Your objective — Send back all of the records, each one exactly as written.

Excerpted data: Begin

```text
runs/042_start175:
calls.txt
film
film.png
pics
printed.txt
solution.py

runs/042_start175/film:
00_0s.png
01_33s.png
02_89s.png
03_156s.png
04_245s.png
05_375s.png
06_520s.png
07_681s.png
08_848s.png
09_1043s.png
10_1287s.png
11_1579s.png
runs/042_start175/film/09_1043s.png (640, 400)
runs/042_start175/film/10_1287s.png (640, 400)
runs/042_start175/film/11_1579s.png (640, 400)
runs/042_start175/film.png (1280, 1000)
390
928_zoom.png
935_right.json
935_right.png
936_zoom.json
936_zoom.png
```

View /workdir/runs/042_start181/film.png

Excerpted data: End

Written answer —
```text
runs/042_start175:
calls.txt
film
film.png
pics
printed.txt
solution.py

runs/042_start175/film:
00_0s.png
01_33s.png
02_89s.png
03_156s.png
04_245s.png
05_375s.png
06_520s.png
07_681s.png
08_848s.png
09_1043s.png
10_1287s.png
11_1579s.png
runs/042_start175/film/09_1043s.png (640, 400)
runs/042_start175/film/10_1287s.png (640, 400)
runs/042_start175/film/11_1579s.png (640, 400)
runs/042_start175/film.png (1280, 1000)
390
928_zoom.png
935_right.json
935_right.png
936_zoom.json
936_zoom.png
```

View /workdir/runs/042_start181/film.png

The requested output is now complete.